Встречи Хайдеггера и Целана относятся к периоду между 1967 и 1970 годами, то есть к тому времени, когда молодежный протест поколения 1968 года привел к тому, что замалчивание нацистских преступлений перестало казаться естественной позицией. «Коммуникативное замалчивание», служившее доминантой в культуре 1950-х годов, было решительно отвергнуто бунтующей молодежью. Хайдеггер же воплощал собой позицию «коммуникативного замалчивания», которую Херманн Люббе положительно охарактеризовал позднее как «функциональный модус, обеспечивший интеграцию послевоенного населения в сообщество граждан новой республики»[289]. По отношению к Целану молчание Хайдеггера не смогло стать «функциональным модусом интеграции» и сделало разрыв очевидным. Молчание, которое интегрировало общество преступников, разрушило мост между ними и их жертвами.

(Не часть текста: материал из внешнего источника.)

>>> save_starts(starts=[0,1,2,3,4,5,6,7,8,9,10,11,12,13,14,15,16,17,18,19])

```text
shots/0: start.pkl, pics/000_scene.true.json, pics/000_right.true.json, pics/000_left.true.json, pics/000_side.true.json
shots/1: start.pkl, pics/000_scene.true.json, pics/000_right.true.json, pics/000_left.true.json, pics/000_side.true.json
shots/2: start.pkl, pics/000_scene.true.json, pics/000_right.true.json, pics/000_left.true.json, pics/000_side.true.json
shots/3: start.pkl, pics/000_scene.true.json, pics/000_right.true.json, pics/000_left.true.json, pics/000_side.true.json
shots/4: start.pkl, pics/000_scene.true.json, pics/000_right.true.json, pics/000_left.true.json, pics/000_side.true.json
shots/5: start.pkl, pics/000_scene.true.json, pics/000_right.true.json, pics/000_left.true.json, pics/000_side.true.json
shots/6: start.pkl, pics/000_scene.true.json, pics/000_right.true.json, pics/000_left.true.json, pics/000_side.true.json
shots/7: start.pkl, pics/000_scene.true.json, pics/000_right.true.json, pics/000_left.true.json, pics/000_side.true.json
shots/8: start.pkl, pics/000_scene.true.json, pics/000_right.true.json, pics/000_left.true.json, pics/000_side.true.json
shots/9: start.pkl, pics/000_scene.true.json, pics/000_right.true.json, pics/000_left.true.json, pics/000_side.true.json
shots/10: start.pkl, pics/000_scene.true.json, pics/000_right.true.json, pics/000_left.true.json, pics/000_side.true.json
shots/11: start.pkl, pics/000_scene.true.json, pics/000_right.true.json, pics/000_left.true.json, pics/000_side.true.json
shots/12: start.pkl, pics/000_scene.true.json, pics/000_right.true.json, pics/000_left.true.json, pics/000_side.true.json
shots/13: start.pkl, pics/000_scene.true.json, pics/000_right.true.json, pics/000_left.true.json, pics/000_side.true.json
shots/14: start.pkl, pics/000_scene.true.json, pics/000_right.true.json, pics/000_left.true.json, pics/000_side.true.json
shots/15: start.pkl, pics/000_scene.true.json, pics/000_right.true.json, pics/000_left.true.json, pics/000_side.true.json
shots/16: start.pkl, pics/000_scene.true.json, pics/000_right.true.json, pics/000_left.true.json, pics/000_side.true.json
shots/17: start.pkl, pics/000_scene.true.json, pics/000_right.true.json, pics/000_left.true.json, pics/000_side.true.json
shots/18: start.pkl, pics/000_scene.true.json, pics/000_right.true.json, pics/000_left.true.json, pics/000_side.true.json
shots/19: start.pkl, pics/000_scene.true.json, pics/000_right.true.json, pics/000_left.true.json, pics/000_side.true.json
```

Коммуникативное замалчивание способствовало уходу послевоенного немецкого общества из публичной политики; недавнее прошлое исчезло из общественного сознания, и обращение к прошлому ограничилось приватной сферой (Лутц Нитхаммер сравнивал это с колодцем, который служит для отвода сточных вод в почву). Подобная ситуация, сложившаяся в 1950-е годы, свидетельствовала не только о неспособности послевоенного общества к скорби, но и о неспособности пользоваться демократическими средствами общественной коммуникации. В Германии продолжало господствовать укоренившееся глубокое разделение между сферой частной жизни и политикой, что вело к атрофии общественной жизни. Сюда же следует отнести героизацию молчания и обесценивание публичной сферы. Особую роль сыграл в этом Мартин Хайдеггер, который возвысил молчание как «иную сущностную возможность речения» («andere wesenhafte Möglichkeit des Redens») над «болтовней» (Gerede) и «говорением, забывающем о бытии» («das seinsvergessene Sprechen»)[290]. Общественность получала презрительную характеристику «бытование безликости» («Seinswesen des Man»), которая «нечувствительна к различиям уровней и подлинности» («unempfindlich gegen alle Unterschiede des Niveaus und der Echtheit»). Публичность, писал Хайдеггер в своей книге «Бытие и время», лишь «все затемняет, выдавая затемненное за всем известное и доступное каждому»[291]. Известное и доступное каждому тем самым обесценивается само по себе. Культуре публичности, общественной коммуникации Хайдеггер противопоставляет культуру молчания и тайны. Это молчание подчинило себе поколение родителей, которое хранило его по отношению к собственным детям и уносило свои тайны с собой в могилу.